Getting the right answer isn’t enough because there are too many little details that go into actually acting on a decision to try to use someone else’s plan. This is the same reason why managers delegate decision making to the person responsible for delivering the result of the decision and why intervening in those decisions should be done only when you’re certain the decision is catastrophically bad.
Advice that works: clarifying your own thinking #
Fortunately, there is one type of advice that works: advice that clarifies your own thinking.
The way to get this kind of advice is to ask people to listen to your thought process and provide feedback. What you want from them is just 3 things:
- Get them to describe what they think you’re asking in their own words (“so it sounds like the problem you’re trying to solve is….”)
- Challenge or validate “core” assumptions you’re making (“are you sure X isn’t an option?”)
- Explain how they think about the problem (“the first thing that I would think about is……”)
This keeps you squarely in a world you fully understand rather than attempting to transport your advisor into that world so you can get a recommendation. Challenging and validating your core assumptions allows your advisor to make sure the basic building blocks of your thinking are right without giving you a direct answer on what to do.
You may end up with an alternative way of thinking about the problem that is radically different from what you came in with and that’s totally fine! A brand new way of looking at a problem works because it allows you time and space to figure out how it fits into what you already know. A concrete suggestion will always lack this context.

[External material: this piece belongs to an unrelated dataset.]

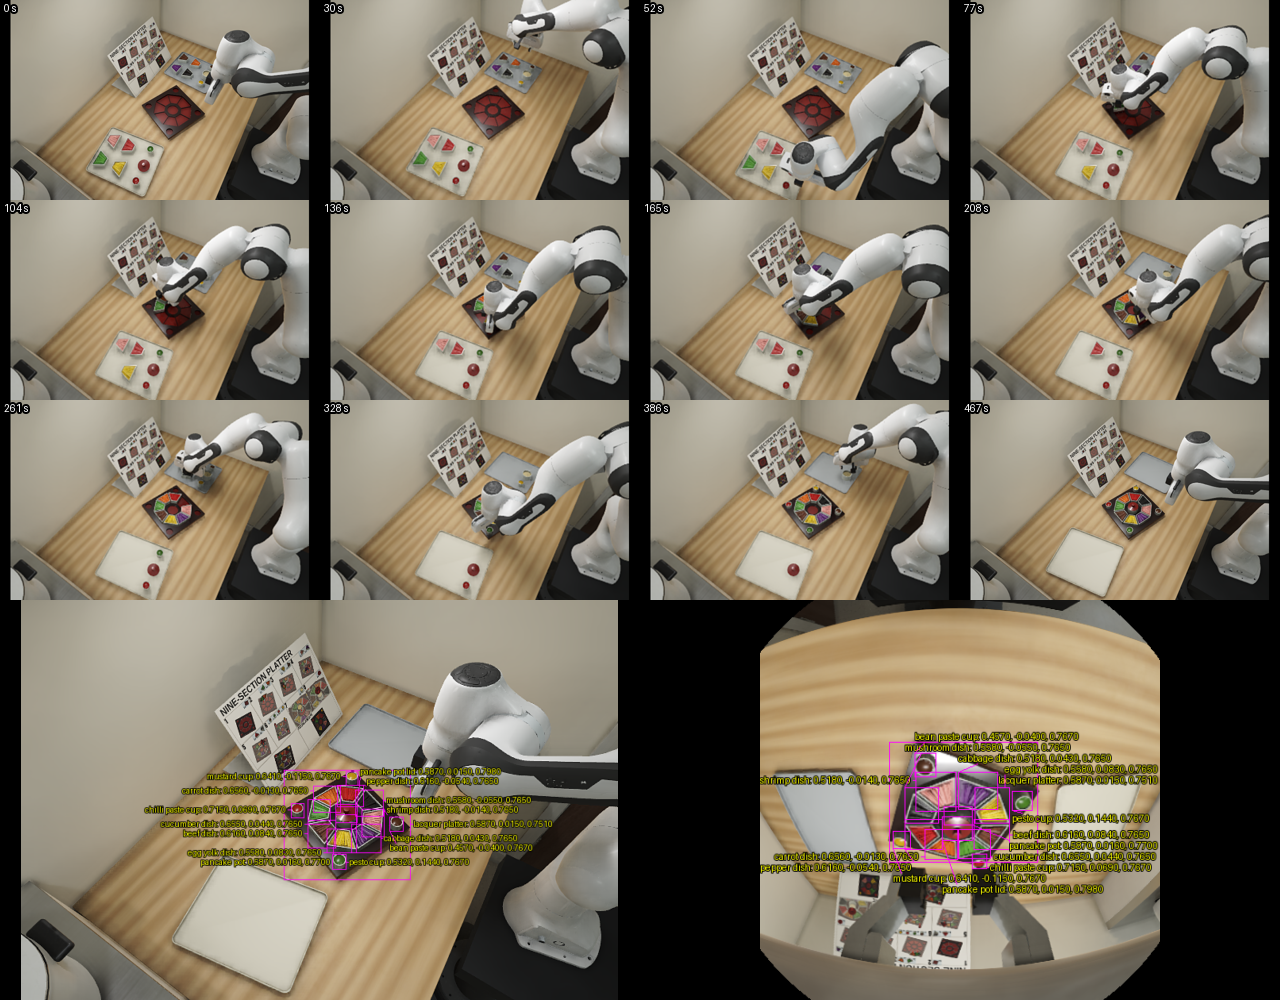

The downside to this is that you’ll end up ignoring a lot of good advice the first time you could have applied it. You’ll get a lot of real or imagined “I told you so"s from advisors and friends when you realize later their advice was good. This happens to me almost every day. Don’t worry about this! The process of realizing the advice was good is a process of understanding that will pay off in the future because now you have a strategy going forward you can actually use. It’s easy to look back and think "damn, should have taken that advice”, but it’s not true.